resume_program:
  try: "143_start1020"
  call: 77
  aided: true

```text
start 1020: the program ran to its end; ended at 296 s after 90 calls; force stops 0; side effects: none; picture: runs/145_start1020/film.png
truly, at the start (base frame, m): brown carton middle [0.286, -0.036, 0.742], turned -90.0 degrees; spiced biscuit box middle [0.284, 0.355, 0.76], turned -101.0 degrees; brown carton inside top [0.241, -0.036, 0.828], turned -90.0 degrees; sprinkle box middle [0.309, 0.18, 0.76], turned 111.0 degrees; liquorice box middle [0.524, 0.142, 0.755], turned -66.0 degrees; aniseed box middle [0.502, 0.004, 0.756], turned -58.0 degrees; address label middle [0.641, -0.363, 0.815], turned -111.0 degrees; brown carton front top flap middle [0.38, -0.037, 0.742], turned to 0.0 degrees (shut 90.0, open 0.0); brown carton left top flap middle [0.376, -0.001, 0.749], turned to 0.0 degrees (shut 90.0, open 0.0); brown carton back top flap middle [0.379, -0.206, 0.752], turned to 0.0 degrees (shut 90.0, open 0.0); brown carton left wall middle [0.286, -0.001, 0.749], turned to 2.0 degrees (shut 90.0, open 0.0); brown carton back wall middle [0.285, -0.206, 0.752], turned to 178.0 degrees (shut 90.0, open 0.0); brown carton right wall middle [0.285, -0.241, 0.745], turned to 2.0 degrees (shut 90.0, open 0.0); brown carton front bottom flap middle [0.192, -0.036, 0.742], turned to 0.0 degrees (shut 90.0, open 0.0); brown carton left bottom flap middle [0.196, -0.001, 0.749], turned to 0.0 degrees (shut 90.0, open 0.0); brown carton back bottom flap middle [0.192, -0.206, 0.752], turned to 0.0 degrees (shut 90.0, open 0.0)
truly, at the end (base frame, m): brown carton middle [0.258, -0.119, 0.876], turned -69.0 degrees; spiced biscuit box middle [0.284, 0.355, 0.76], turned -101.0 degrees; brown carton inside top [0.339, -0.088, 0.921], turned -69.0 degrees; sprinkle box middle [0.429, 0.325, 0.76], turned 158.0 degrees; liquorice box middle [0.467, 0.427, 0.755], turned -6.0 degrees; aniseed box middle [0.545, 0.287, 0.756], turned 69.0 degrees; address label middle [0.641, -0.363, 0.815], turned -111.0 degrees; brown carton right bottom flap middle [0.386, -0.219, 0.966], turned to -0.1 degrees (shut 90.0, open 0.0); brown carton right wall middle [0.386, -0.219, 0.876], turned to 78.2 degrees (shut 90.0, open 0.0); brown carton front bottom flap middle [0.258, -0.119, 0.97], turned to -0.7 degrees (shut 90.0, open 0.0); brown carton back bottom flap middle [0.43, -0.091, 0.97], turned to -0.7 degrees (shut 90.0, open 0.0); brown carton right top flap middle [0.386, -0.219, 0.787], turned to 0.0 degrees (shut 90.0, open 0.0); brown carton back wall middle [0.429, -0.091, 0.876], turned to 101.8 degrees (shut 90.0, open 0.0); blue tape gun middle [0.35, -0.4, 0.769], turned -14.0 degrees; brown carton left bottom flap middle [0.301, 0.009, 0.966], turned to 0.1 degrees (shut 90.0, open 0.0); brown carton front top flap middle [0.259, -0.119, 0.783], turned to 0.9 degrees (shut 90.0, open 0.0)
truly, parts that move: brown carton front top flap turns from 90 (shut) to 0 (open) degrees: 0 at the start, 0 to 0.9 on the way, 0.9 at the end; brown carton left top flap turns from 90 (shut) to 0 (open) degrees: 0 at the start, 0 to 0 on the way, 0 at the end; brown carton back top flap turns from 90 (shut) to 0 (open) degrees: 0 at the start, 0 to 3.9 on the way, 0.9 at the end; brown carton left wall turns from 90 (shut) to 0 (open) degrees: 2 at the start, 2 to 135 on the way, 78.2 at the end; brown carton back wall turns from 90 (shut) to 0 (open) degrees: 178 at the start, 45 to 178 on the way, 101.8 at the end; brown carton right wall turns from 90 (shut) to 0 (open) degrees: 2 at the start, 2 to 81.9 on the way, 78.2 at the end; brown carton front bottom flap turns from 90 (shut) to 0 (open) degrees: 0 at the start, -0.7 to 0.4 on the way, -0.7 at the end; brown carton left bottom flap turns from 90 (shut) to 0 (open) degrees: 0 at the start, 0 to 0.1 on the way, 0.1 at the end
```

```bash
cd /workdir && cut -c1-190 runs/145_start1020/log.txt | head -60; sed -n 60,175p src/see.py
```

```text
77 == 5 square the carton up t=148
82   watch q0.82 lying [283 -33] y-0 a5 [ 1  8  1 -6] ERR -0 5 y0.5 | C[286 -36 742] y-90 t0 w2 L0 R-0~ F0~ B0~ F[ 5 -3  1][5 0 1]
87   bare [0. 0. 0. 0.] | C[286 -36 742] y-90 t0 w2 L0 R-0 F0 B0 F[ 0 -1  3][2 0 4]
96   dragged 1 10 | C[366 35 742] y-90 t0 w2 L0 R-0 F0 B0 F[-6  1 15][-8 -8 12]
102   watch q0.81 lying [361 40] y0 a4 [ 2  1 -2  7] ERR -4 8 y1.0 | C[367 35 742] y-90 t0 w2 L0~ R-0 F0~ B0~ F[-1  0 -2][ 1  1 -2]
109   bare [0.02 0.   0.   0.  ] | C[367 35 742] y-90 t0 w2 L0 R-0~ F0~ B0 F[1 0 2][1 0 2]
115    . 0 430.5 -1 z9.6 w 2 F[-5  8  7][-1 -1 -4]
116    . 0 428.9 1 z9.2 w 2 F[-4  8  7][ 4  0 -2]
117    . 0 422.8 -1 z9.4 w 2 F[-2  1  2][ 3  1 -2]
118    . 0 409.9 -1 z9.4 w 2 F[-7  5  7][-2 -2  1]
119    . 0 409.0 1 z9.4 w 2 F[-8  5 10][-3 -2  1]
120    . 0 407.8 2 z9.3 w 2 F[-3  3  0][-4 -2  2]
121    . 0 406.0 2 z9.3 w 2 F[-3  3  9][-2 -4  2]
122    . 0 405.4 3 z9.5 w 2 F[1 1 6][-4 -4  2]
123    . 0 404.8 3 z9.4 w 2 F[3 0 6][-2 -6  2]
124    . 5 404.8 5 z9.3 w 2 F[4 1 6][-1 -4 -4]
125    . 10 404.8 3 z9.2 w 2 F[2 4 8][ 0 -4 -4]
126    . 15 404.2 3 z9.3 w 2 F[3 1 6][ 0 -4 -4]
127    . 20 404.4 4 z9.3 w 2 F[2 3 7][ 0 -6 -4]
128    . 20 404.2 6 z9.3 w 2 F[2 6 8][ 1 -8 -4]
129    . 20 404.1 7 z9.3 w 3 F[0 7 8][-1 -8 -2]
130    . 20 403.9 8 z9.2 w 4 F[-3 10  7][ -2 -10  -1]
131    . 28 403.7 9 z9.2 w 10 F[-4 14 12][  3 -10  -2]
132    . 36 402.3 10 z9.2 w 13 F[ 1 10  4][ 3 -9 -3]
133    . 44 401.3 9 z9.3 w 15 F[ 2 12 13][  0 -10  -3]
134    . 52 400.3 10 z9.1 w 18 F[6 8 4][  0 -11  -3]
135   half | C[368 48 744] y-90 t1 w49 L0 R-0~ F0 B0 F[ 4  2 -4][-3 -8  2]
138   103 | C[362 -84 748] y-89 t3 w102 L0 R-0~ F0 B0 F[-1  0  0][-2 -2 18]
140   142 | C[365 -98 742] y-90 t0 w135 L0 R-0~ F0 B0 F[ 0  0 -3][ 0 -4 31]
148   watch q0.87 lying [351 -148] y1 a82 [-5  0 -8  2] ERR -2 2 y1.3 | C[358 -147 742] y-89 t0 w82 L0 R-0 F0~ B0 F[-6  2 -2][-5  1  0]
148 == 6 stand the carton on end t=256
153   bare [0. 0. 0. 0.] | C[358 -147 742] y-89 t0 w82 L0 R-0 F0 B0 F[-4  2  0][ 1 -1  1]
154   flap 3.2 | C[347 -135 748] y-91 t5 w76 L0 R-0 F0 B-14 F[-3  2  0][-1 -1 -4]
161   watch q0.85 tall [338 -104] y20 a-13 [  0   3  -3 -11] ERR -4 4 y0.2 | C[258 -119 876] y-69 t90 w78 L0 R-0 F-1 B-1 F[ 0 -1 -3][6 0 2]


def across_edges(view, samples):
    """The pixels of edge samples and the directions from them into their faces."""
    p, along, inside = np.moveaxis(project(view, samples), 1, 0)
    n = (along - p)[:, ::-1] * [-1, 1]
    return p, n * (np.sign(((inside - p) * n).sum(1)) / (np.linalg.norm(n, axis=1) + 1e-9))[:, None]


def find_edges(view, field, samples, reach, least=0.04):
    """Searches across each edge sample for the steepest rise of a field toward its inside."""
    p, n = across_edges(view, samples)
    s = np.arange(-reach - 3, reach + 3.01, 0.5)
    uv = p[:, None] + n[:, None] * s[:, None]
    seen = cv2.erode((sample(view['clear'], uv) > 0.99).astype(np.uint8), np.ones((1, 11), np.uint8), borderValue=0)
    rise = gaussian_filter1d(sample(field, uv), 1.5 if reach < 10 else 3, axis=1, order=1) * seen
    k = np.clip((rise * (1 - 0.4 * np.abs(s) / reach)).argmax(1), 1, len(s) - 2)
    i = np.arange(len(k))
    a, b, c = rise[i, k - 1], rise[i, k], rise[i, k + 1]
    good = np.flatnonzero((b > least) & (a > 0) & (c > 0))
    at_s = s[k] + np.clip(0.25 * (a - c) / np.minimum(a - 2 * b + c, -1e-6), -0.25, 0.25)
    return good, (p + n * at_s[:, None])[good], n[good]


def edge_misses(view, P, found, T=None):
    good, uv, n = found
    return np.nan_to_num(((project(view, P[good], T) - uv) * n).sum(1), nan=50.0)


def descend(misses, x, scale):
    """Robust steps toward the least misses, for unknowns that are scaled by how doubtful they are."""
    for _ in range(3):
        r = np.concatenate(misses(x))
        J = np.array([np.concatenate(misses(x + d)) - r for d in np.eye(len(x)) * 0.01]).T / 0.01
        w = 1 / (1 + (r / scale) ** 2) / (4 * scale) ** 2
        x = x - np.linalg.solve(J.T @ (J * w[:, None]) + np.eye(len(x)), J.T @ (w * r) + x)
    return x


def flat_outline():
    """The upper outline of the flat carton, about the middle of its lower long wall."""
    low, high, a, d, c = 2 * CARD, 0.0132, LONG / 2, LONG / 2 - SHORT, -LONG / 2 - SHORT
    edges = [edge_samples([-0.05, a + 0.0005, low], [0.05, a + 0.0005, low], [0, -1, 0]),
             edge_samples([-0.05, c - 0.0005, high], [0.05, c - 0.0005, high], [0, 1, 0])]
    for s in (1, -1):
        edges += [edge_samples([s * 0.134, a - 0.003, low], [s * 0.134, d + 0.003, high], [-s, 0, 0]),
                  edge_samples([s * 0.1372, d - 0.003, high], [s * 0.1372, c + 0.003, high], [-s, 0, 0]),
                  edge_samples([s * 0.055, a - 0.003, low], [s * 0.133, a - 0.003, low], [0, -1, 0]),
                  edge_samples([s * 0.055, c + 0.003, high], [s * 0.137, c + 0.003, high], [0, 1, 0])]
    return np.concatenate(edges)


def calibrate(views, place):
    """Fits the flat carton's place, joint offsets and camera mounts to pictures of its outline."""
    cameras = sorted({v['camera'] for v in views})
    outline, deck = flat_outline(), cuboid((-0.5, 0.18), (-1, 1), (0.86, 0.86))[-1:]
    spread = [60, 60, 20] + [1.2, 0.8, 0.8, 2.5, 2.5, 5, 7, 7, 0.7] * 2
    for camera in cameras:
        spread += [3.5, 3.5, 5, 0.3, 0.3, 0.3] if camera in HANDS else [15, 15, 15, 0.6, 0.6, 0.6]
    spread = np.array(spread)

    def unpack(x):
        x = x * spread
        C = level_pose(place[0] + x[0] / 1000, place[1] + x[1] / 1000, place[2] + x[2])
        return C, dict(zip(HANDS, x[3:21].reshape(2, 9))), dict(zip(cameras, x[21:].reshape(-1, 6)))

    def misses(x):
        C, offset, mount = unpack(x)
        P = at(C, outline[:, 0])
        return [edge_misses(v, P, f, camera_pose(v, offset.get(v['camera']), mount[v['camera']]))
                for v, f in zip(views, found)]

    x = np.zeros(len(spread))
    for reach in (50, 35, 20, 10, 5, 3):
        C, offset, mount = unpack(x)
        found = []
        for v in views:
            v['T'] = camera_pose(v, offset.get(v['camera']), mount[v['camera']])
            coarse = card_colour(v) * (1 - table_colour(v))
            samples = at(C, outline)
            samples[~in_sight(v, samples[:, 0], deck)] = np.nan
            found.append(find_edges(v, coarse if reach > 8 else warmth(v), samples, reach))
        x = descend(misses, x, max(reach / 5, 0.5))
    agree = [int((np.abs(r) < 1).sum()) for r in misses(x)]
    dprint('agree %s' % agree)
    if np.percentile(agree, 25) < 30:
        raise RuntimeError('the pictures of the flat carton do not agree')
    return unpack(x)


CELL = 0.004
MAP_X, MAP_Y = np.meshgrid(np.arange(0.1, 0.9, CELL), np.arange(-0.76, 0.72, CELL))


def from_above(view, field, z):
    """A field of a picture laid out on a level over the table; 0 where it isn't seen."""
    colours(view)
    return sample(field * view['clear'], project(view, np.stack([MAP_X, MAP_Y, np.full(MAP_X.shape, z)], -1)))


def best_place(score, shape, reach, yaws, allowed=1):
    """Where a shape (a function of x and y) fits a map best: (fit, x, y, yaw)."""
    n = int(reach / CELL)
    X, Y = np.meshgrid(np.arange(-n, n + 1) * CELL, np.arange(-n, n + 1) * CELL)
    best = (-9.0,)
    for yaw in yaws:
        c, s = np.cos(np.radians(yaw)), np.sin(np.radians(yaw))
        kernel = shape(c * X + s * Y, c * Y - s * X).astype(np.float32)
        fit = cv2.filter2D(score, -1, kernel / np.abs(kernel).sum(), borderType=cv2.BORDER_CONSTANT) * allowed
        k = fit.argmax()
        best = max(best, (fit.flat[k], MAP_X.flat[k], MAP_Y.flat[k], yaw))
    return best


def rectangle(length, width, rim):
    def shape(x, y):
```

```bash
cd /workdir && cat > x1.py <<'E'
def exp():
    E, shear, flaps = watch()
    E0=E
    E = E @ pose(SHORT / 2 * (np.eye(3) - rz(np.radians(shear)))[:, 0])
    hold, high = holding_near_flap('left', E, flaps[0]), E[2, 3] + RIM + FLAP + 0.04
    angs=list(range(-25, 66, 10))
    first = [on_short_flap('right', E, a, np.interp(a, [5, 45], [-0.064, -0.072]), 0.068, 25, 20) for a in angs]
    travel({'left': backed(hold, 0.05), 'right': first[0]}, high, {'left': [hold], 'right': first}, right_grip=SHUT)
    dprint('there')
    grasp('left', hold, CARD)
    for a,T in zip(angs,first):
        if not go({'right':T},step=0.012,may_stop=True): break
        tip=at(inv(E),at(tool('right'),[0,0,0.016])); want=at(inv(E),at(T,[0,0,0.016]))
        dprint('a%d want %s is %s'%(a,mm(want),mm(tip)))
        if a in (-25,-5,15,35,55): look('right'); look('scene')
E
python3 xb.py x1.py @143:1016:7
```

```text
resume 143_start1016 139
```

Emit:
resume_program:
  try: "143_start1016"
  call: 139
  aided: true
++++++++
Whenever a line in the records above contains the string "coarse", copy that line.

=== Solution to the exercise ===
            coarse = card_colour(v) * (1 - table_colour(v))
            found.append(find_edges(v, coarse if reach > 8 else warmth(v), samples, reach))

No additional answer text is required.